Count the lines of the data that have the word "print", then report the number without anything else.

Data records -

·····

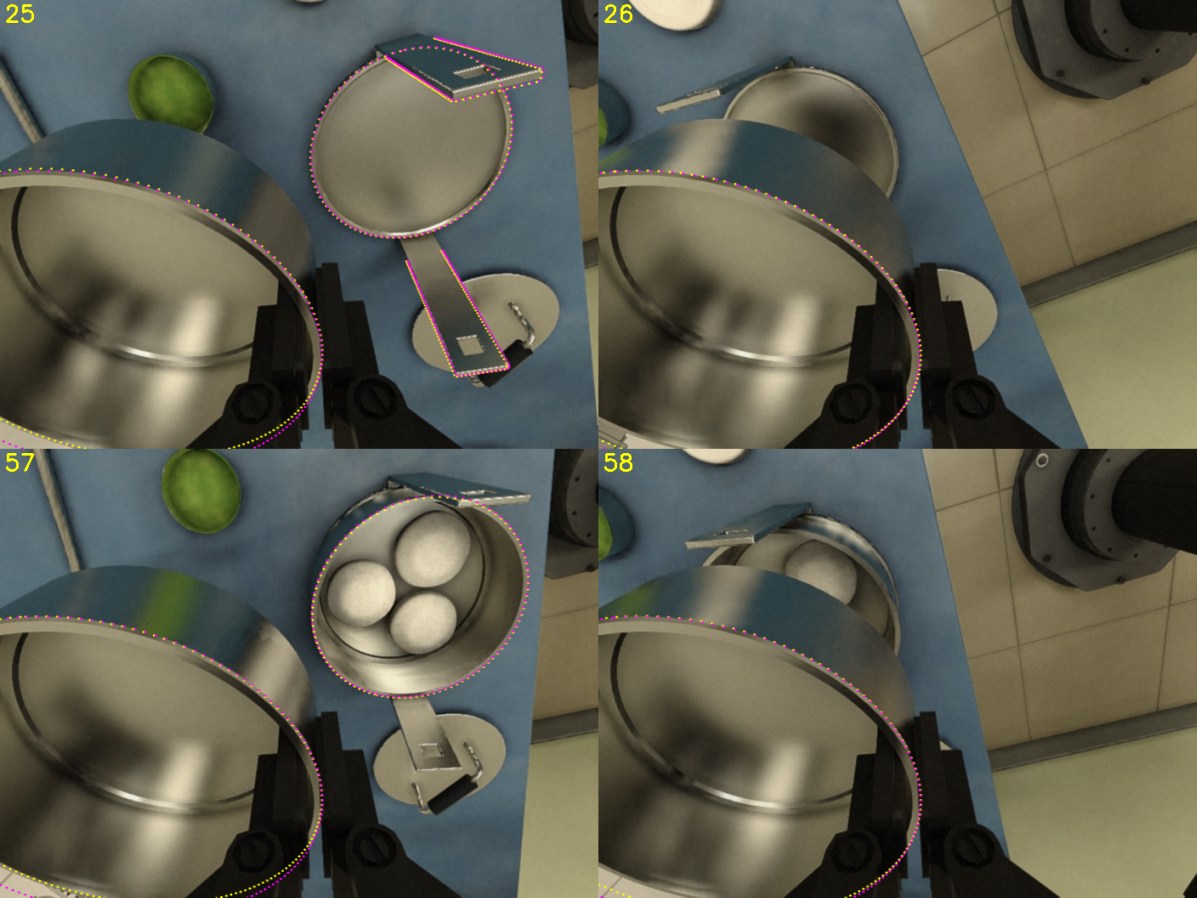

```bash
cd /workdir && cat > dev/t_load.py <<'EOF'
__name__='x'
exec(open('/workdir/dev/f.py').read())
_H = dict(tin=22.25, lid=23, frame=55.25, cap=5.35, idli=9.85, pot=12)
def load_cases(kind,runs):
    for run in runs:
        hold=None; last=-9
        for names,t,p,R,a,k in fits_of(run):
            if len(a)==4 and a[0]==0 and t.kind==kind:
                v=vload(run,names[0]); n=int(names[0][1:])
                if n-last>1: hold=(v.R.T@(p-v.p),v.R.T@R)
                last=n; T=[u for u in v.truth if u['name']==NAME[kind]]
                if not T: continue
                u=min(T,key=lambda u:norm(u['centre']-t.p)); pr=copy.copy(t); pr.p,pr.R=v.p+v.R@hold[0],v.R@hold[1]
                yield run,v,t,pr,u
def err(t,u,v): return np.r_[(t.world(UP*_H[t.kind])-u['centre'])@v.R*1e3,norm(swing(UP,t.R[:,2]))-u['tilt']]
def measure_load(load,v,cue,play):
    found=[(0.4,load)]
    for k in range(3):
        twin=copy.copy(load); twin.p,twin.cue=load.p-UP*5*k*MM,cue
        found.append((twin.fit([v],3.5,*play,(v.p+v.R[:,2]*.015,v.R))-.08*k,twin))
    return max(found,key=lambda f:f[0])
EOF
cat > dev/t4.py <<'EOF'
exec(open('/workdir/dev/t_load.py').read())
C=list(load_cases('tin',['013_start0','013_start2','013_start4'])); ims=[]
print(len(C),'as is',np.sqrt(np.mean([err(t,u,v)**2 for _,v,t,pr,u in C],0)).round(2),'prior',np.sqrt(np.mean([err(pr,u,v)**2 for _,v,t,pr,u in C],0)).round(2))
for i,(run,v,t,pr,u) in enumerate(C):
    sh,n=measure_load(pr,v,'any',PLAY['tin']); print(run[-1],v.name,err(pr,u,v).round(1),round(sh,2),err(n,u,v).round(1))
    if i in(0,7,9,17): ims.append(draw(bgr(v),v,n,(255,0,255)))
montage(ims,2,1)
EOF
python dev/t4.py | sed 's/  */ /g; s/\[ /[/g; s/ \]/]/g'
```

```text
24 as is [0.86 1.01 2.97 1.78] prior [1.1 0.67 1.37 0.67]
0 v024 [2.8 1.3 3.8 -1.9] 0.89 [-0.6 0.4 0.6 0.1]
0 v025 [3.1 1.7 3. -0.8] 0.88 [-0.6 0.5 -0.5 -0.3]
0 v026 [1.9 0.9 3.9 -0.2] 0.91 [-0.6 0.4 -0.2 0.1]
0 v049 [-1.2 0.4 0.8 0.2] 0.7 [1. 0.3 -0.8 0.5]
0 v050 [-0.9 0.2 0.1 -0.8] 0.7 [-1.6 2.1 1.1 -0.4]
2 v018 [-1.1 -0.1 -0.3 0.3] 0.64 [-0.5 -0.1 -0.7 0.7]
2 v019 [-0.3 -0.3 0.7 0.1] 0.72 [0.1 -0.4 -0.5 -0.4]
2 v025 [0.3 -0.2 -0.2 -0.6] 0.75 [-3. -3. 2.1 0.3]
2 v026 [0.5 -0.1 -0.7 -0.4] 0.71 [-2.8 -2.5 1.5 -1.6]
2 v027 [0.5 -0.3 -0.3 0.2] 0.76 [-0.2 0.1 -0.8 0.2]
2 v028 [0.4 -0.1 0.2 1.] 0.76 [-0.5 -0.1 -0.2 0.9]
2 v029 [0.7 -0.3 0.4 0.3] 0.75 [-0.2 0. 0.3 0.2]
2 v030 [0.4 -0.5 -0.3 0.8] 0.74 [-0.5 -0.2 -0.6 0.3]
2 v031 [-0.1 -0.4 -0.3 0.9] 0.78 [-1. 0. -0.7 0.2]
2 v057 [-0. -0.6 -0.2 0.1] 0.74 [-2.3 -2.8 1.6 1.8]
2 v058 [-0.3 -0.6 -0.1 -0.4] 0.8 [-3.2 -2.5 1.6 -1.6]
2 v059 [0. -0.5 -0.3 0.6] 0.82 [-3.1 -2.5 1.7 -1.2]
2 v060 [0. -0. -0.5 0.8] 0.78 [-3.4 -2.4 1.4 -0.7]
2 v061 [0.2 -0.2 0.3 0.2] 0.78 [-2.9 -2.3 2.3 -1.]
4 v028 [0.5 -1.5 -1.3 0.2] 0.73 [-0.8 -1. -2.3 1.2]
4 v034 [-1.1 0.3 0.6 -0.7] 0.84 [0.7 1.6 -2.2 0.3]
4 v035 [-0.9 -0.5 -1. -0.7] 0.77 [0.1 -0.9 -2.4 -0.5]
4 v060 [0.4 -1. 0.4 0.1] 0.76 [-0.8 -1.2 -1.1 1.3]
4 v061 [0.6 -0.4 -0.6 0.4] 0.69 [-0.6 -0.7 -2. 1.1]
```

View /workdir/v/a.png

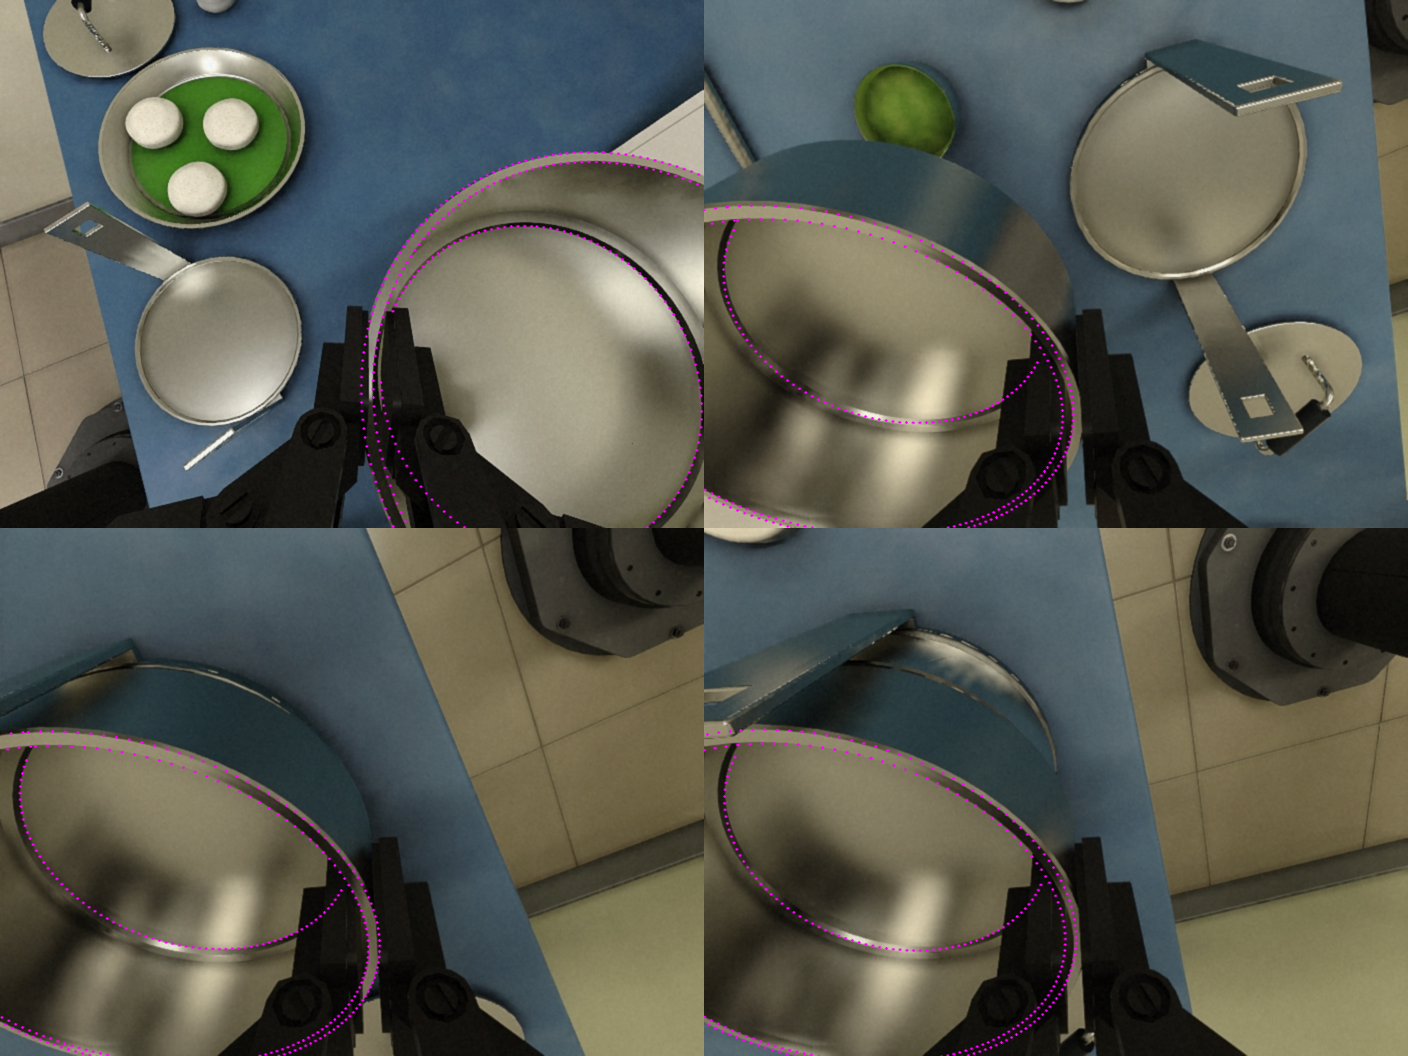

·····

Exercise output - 2